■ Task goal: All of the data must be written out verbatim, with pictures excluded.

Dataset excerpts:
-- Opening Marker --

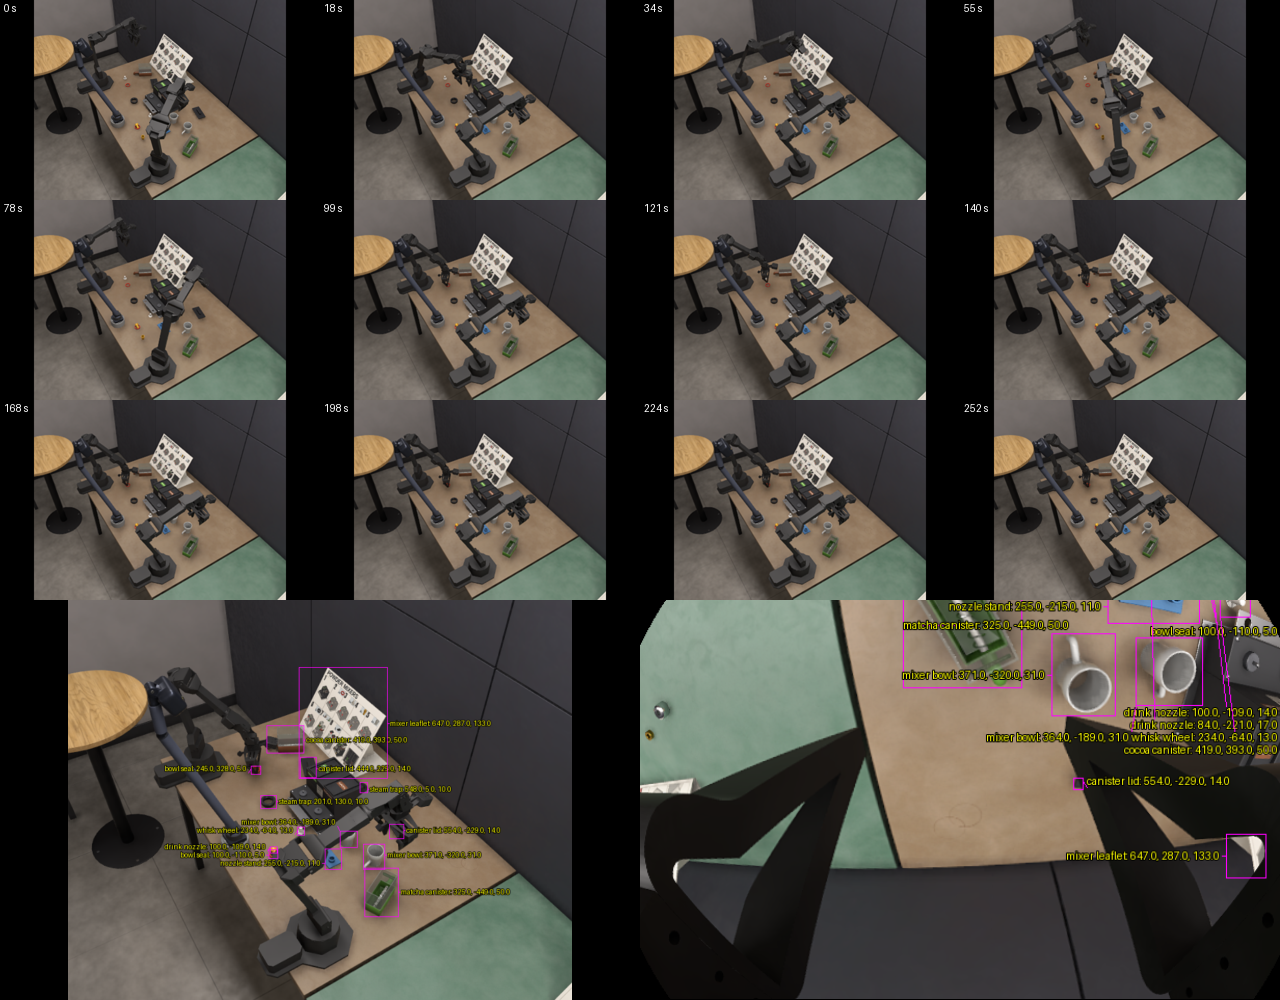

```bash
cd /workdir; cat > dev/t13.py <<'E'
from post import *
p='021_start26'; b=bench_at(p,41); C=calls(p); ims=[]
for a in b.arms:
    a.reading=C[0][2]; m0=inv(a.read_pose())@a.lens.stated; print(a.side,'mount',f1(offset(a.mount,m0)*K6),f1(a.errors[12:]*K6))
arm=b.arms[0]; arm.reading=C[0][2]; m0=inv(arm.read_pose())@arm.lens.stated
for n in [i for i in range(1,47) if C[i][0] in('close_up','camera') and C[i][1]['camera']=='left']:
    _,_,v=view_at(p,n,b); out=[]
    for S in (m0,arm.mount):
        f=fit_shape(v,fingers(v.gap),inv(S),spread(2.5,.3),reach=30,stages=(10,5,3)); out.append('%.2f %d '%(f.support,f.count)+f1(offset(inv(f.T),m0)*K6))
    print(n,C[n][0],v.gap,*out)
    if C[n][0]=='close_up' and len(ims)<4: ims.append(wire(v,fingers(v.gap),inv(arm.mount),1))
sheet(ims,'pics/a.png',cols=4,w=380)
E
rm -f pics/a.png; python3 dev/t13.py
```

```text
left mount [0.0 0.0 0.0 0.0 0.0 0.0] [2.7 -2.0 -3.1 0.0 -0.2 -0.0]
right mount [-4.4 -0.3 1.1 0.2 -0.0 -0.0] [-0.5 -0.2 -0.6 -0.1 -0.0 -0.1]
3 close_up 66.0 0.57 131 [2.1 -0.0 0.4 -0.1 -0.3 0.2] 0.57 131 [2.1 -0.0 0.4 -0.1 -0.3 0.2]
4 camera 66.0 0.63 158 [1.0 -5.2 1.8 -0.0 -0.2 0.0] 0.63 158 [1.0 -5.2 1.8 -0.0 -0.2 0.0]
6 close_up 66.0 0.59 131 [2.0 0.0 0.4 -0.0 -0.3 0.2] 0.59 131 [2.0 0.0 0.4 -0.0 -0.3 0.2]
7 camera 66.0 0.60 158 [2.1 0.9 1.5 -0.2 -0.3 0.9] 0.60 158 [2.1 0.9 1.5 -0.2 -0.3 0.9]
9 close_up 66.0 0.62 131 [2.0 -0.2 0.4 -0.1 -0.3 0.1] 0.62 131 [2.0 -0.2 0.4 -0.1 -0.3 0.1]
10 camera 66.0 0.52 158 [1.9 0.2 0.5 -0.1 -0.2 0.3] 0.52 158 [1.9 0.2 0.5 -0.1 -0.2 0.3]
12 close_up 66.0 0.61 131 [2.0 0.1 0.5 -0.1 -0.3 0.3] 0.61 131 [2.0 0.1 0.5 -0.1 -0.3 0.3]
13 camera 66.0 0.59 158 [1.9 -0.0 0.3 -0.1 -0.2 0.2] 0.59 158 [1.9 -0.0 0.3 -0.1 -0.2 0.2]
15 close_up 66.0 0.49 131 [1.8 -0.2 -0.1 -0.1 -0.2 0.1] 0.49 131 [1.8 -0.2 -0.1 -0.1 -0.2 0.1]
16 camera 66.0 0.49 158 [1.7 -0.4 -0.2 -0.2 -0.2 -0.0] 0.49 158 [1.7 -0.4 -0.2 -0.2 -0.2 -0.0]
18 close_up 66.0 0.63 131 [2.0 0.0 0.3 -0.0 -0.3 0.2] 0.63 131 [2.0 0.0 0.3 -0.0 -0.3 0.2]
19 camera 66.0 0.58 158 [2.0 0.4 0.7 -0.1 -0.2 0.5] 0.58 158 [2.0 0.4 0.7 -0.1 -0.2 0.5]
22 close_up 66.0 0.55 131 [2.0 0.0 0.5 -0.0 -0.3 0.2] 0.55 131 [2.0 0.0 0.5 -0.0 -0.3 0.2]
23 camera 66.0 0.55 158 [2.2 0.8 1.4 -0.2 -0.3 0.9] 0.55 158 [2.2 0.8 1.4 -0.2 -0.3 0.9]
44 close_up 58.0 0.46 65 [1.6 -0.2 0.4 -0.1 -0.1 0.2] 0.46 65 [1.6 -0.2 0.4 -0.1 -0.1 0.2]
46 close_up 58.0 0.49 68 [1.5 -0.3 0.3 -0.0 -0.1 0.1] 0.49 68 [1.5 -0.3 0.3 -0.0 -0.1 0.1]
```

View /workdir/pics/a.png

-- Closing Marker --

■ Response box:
```bash
cd /workdir; cat > dev/t13.py <<'E'
from post import *
p='021_start26'; b=bench_at(p,41); C=calls(p); ims=[]
for a in b.arms:
    a.reading=C[0][2]; m0=inv(a.read_pose())@a.lens.stated; print(a.side,'mount',f1(offset(a.mount,m0)*K6),f1(a.errors[12:]*K6))
arm=b.arms[0]; arm.reading=C[0][2]; m0=inv(arm.read_pose())@arm.lens.stated
for n in [i for i in range(1,47) if C[i][0] in('close_up','camera') and C[i][1]['camera']=='left']:
    _,_,v=view_at(p,n,b); out=[]
    for S in (m0,arm.mount):
        f=fit_shape(v,fingers(v.gap),inv(S),spread(2.5,.3),reach=30,stages=(10,5,3)); out.append('%.2f %d '%(f.support,f.count)+f1(offset(inv(f.T),m0)*K6))
    print(n,C[n][0],v.gap,*out)
    if C[n][0]=='close_up' and len(ims)<4: ims.append(wire(v,fingers(v.gap),inv(arm.mount),1))
sheet(ims,'pics/a.png',cols=4,w=380)
E
rm -f pics/a.png; python3 dev/t13.py
```

```text
left mount [0.0 0.0 0.0 0.0 0.0 0.0] [2.7 -2.0 -3.1 0.0 -0.2 -0.0]
right mount [-4.4 -0.3 1.1 0.2 -0.0 -0.0] [-0.5 -0.2 -0.6 -0.1 -0.0 -0.1]
3 close_up 66.0 0.57 131 [2.1 -0.0 0.4 -0.1 -0.3 0.2] 0.57 131 [2.1 -0.0 0.4 -0.1 -0.3 0.2]
4 camera 66.0 0.63 158 [1.0 -5.2 1.8 -0.0 -0.2 0.0] 0.63 158 [1.0 -5.2 1.8 -0.0 -0.2 0.0]
6 close_up 66.0 0.59 131 [2.0 0.0 0.4 -0.0 -0.3 0.2] 0.59 131 [2.0 0.0 0.4 -0.0 -0.3 0.2]
7 camera 66.0 0.60 158 [2.1 0.9 1.5 -0.2 -0.3 0.9] 0.60 158 [2.1 0.9 1.5 -0.2 -0.3 0.9]
9 close_up 66.0 0.62 131 [2.0 -0.2 0.4 -0.1 -0.3 0.1] 0.62 131 [2.0 -0.2 0.4 -0.1 -0.3 0.1]
10 camera 66.0 0.52 158 [1.9 0.2 0.5 -0.1 -0.2 0.3] 0.52 158 [1.9 0.2 0.5 -0.1 -0.2 0.3]
12 close_up 66.0 0.61 131 [2.0 0.1 0.5 -0.1 -0.3 0.3] 0.61 131 [2.0 0.1 0.5 -0.1 -0.3 0.3]
13 camera 66.0 0.59 158 [1.9 -0.0 0.3 -0.1 -0.2 0.2] 0.59 158 [1.9 -0.0 0.3 -0.1 -0.2 0.2]
15 close_up 66.0 0.49 131 [1.8 -0.2 -0.1 -0.1 -0.2 0.1] 0.49 131 [1.8 -0.2 -0.1 -0.1 -0.2 0.1]
16 camera 66.0 0.49 158 [1.7 -0.4 -0.2 -0.2 -0.2 -0.0] 0.49 158 [1.7 -0.4 -0.2 -0.2 -0.2 -0.0]
18 close_up 66.0 0.63 131 [2.0 0.0 0.3 -0.0 -0.3 0.2] 0.63 131 [2.0 0.0 0.3 -0.0 -0.3 0.2]
19 camera 66.0 0.58 158 [2.0 0.4 0.7 -0.1 -0.2 0.5] 0.58 158 [2.0 0.4 0.7 -0.1 -0.2 0.5]
22 close_up 66.0 0.55 131 [2.0 0.0 0.5 -0.0 -0.3 0.2] 0.55 131 [2.0 0.0 0.5 -0.0 -0.3 0.2]
23 camera 66.0 0.55 158 [2.2 0.8 1.4 -0.2 -0.3 0.9] 0.55 158 [2.2 0.8 1.4 -0.2 -0.3 0.9]
44 close_up 58.0 0.46 65 [1.6 -0.2 0.4 -0.1 -0.1 0.2] 0.46 65 [1.6 -0.2 0.4 -0.1 -0.1 0.2]
46 close_up 58.0 0.49 68 [1.5 -0.3 0.3 -0.0 -0.1 0.1] 0.49 68 [1.5 -0.3 0.3 -0.0 -0.1 0.1]
```

View /workdir/pics/a.png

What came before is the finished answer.